On Monday I received an early Christmas present in the mail: two passes to the Soundwave music festival in Melbourne. Two golden tickets to a day of rocking out in the January sunshine with Public Enemy, the Prodigy, L7 and Frenzal Rhomb, among 23 other confirmed bands. I was stoked.

On Thursday I got another one: the news that the festival had been cancelled, reportedly due to deep financial difficulties, and my $337 tickets were now worthless. I was not so stoked.

And then came the real moshpit kick-to-the-head: no refunds, probably.

Merry bloody Christmas.

Normally when an event gets cancelled for whatever reason, ticket holders can get an automatic refund from the place of purchase. Actually, they're entitled to - it's the law.

In this case however, both Soundwave's ticket agency Eventopia and the festival's promoter AJ Maddah are denying responsibility for refunds, each pointing the finger at the other.

At the heart of the disagreement appears to be a commercial arrangement gone sour between the two parties. In a post on its Facebook page, Eventopia claims it had a "ticketing sales agreement" with Maddah that makes him personally liable for refunds.

In a post on Twitter, Maddah claims Eventopia are "trying to get out of refunding fans and heaping it on (a) broke promoter via dirt tactics".

To music fans who have been dudded hundreds, even thousands of dollars just days out from Christmas - not to mention the many South Aussies who have already shelled out for flights and accommodation - it all just sounds like a lot of pathetic whining.

Call me old fashioned, but I thought taking someone's money in exchange for a service or product and then not ponying up was called "theft".

The way I see it, Eventopia took my money, so Eventopia are the ones who have to refund me, regardless of whatever agreement they had with Soundwave.

If I order a loaf of bread from the bakery and they fail to deliver it because of a problem with their flour supplier, I shouldn't have to email the flour mill to get my money back.

Not that Soundwave should be totally off the hook here; in the 48 hours since the festival's cancellation much news has come to light about its troubled financial situation over the past few years.

It had long been one of the biggest events on the Australian music calendar, but according to news reports out Thursday night Soundwave had been in financial trouble for some time, with claims it owed up to $2.1 million each to various bands from the 2015 line-up including Soundgarden, Smashing Pumpkins, Marilyn Manson and Slipknot.

Of all the bands to owe money to you'd think you'd want to steer clear of the ones in spiked horror masks who write lyrics like "I will rip you apart, I'll reach in and take a bite out of that s**t you call a heart", but perhaps that's reflective of just how desperate things were.

Meanwhile, all of this information is hardly helpful to punters like me who bought their tickets in the last few months as Christmas presents.

I mean, thanks to the journalists who finally dug up all those financial documents but to quote Adam Sandler in "The Wedding Singer": this is information that could have been brought to my attention YESTERDAY. Or last month, when I bought tickets to an event that was apparently never going to happen.
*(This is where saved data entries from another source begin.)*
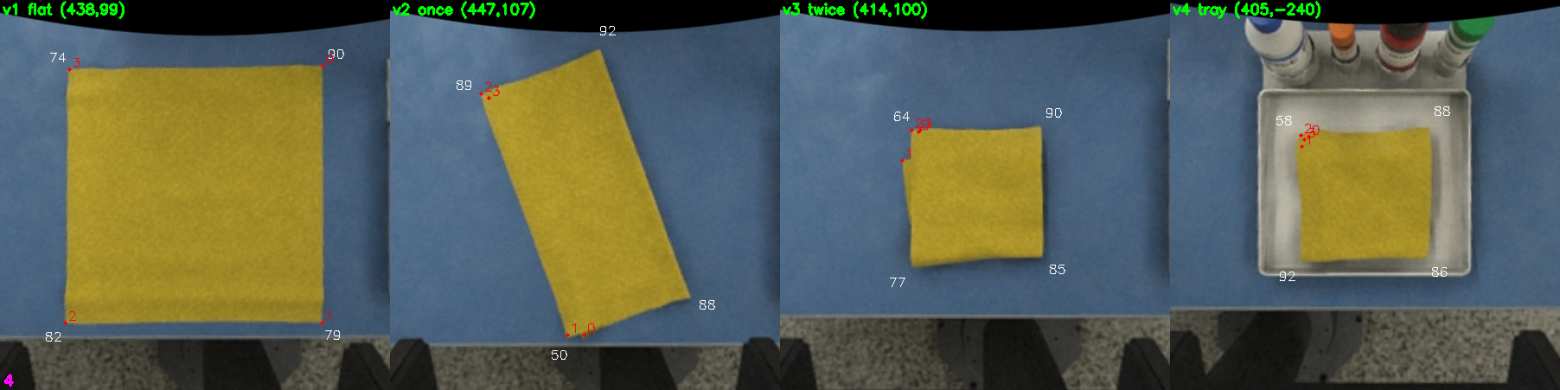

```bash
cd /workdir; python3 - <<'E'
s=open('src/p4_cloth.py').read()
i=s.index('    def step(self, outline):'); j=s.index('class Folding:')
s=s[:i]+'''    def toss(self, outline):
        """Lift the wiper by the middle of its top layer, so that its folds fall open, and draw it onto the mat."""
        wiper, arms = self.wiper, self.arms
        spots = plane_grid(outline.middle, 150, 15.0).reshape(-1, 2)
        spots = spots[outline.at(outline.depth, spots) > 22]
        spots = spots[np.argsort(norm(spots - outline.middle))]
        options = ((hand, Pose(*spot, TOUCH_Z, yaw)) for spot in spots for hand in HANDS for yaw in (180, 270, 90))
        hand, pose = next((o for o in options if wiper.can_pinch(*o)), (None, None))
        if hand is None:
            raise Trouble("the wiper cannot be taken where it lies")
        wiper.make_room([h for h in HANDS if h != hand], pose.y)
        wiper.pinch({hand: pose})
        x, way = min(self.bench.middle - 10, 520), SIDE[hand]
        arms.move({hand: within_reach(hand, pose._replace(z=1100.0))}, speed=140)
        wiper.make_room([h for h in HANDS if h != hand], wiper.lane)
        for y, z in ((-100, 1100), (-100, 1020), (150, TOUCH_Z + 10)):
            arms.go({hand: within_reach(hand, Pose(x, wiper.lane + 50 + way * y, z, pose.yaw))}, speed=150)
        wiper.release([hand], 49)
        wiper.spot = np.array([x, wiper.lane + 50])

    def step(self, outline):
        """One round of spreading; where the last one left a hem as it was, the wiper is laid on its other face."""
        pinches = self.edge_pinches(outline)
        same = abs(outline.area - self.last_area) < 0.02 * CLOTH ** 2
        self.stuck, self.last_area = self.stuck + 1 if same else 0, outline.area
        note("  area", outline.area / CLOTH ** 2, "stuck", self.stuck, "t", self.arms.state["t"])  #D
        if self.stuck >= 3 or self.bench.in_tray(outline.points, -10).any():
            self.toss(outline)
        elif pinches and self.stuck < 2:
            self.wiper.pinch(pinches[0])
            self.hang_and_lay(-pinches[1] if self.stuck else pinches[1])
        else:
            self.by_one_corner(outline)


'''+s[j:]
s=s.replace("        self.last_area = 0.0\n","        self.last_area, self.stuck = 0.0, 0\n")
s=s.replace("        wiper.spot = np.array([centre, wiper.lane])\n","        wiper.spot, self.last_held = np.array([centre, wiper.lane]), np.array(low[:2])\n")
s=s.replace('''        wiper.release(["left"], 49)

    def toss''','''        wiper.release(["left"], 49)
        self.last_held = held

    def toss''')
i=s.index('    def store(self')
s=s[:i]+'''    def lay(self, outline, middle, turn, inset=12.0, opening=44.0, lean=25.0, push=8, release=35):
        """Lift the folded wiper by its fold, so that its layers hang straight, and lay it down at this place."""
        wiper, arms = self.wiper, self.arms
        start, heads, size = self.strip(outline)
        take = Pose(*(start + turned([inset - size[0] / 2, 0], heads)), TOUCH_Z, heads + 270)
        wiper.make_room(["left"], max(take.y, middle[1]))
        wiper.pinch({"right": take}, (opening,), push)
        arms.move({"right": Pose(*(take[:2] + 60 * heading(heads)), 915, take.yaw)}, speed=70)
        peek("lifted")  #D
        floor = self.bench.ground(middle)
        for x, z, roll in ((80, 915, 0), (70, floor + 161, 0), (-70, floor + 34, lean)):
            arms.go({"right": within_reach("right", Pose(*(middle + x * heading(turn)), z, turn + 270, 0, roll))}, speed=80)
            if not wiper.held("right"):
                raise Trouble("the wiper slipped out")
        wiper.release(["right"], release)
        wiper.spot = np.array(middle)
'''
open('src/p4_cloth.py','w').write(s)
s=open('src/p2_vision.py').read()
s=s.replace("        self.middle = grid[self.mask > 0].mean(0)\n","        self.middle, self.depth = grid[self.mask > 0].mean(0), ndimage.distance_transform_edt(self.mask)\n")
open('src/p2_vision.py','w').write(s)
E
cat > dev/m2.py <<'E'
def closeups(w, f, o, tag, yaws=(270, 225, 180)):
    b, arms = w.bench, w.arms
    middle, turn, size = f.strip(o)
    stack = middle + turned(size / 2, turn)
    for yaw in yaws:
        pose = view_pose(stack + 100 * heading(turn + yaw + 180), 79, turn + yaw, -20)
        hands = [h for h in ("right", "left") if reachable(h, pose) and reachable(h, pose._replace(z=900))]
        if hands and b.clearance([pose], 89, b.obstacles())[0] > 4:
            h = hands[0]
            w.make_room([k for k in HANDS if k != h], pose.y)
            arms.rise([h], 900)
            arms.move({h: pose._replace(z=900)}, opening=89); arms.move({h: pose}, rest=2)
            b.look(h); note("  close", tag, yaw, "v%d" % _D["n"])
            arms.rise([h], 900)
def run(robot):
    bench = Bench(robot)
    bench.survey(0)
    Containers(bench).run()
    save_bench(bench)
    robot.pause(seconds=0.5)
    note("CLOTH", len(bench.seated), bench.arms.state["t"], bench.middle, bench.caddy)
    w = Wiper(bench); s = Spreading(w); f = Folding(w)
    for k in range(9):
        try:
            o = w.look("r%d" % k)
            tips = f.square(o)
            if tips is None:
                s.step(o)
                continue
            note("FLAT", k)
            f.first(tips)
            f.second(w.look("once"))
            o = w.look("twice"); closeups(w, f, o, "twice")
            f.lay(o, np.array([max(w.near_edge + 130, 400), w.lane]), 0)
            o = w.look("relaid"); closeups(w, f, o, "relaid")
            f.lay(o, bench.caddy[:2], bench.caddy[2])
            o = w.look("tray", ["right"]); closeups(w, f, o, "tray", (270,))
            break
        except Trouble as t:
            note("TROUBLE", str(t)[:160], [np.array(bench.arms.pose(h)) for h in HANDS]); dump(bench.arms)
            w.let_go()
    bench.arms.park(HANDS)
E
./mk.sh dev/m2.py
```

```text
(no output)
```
Soundwave is the latest in a recent conga line of Aussie music festivals to kick the bucket, including the Big Day Out and Future Music. Others such as Stereosonic have been plagued with drug and safety issues. Clearly the organisers of these national events need to get their acts together on many fronts.

To borrow a line from Public Enemy, a band I had really hoped to see in five weeks' time: I guess I shouldn't have believed the hype.